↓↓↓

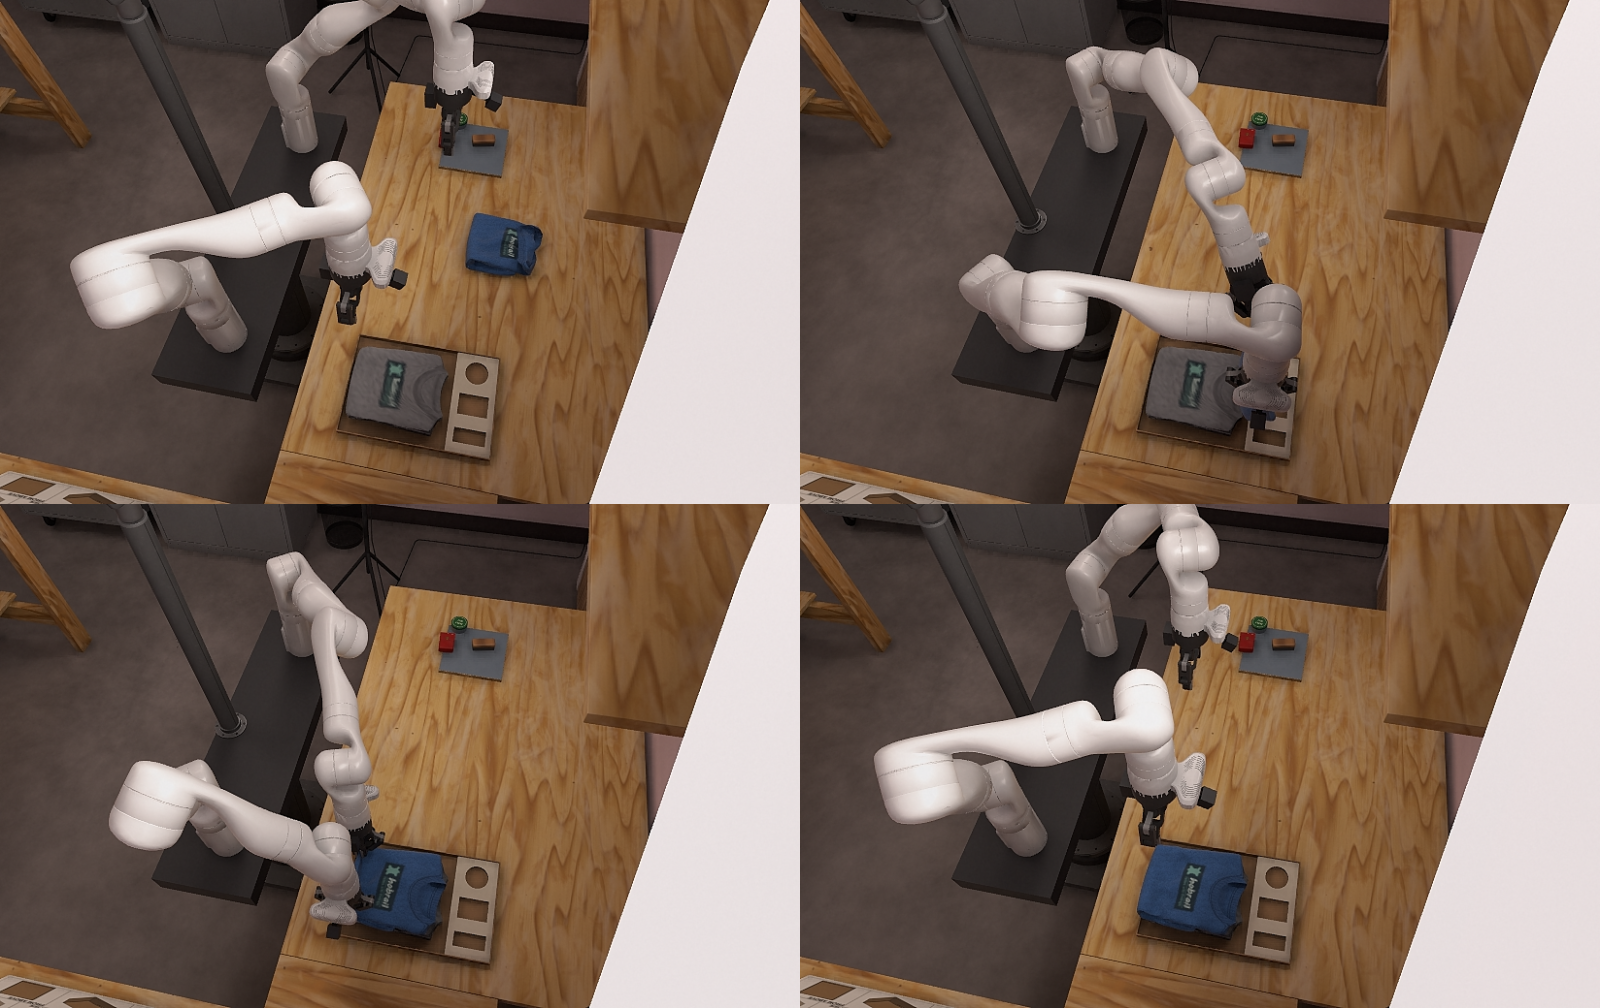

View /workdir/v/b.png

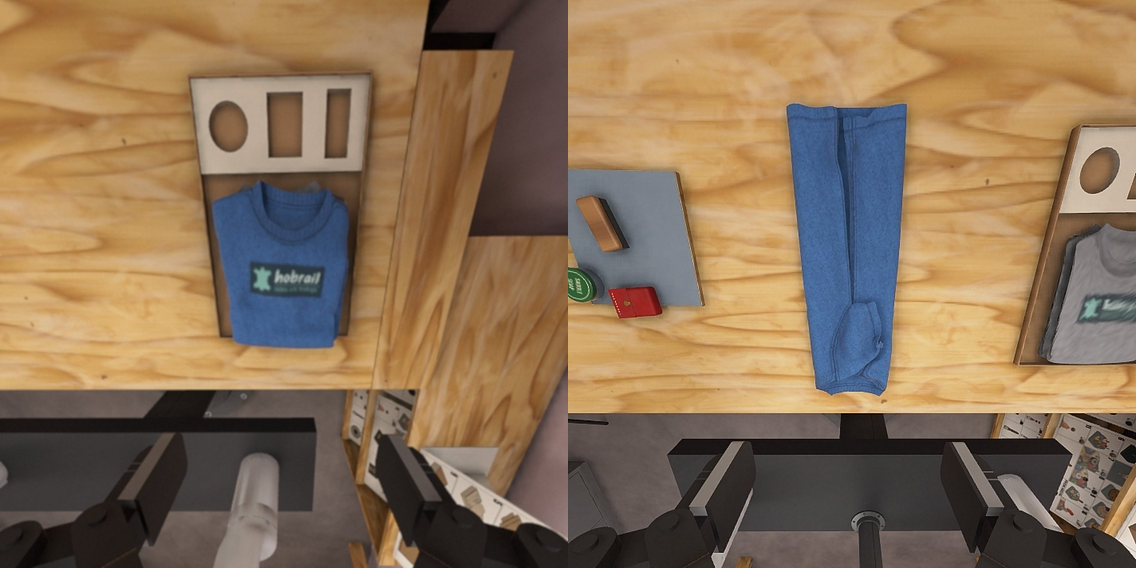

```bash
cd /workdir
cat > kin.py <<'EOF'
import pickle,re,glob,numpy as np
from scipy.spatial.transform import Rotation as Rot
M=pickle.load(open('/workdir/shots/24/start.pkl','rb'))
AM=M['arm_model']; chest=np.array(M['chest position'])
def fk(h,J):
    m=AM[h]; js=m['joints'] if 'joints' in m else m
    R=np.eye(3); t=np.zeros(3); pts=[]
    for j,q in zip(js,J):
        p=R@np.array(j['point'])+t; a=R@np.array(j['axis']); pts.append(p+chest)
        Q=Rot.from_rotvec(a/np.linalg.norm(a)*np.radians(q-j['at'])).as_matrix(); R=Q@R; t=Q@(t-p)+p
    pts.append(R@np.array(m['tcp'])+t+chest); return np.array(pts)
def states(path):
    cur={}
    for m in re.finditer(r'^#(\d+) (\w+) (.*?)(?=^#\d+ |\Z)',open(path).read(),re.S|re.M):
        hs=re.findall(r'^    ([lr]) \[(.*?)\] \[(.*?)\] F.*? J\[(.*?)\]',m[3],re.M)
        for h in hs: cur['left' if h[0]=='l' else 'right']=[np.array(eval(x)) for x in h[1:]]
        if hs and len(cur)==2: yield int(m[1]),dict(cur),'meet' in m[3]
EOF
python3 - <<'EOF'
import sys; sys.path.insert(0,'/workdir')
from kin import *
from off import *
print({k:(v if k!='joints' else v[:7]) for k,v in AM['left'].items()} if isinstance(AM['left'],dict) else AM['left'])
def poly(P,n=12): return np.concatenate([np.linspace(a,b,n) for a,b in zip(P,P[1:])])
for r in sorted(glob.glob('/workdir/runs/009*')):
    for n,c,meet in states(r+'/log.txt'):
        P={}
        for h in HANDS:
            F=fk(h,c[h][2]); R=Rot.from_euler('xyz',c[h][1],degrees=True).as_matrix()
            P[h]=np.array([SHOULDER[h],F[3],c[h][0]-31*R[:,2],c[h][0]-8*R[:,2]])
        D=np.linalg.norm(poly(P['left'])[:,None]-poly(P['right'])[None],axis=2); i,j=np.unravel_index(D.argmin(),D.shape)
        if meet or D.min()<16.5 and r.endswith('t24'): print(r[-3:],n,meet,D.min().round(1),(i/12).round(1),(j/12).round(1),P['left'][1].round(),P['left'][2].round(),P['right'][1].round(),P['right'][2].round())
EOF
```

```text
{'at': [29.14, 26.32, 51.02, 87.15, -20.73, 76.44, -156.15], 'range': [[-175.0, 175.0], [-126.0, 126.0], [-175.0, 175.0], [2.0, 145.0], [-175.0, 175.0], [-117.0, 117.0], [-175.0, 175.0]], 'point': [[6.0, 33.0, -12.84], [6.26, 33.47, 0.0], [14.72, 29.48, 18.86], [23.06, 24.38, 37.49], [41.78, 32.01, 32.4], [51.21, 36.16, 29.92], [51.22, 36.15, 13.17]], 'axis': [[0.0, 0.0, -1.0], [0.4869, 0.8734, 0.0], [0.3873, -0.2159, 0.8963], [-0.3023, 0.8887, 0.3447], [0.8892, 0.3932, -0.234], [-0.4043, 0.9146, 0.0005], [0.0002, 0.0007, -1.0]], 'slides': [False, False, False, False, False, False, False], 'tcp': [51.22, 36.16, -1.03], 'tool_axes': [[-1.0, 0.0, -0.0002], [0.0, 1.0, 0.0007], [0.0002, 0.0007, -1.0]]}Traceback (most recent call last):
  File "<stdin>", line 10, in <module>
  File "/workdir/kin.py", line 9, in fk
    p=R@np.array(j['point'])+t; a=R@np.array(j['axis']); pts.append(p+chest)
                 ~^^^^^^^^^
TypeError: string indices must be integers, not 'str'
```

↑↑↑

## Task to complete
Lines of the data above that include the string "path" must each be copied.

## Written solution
def states(path):
    for m in re.finditer(r'^#(\d+) (\w+) (.*?)(?=^#\d+ |\Z)',open(path).read(),re.S|re.M):
import sys; sys.path.insert(0,'/workdir')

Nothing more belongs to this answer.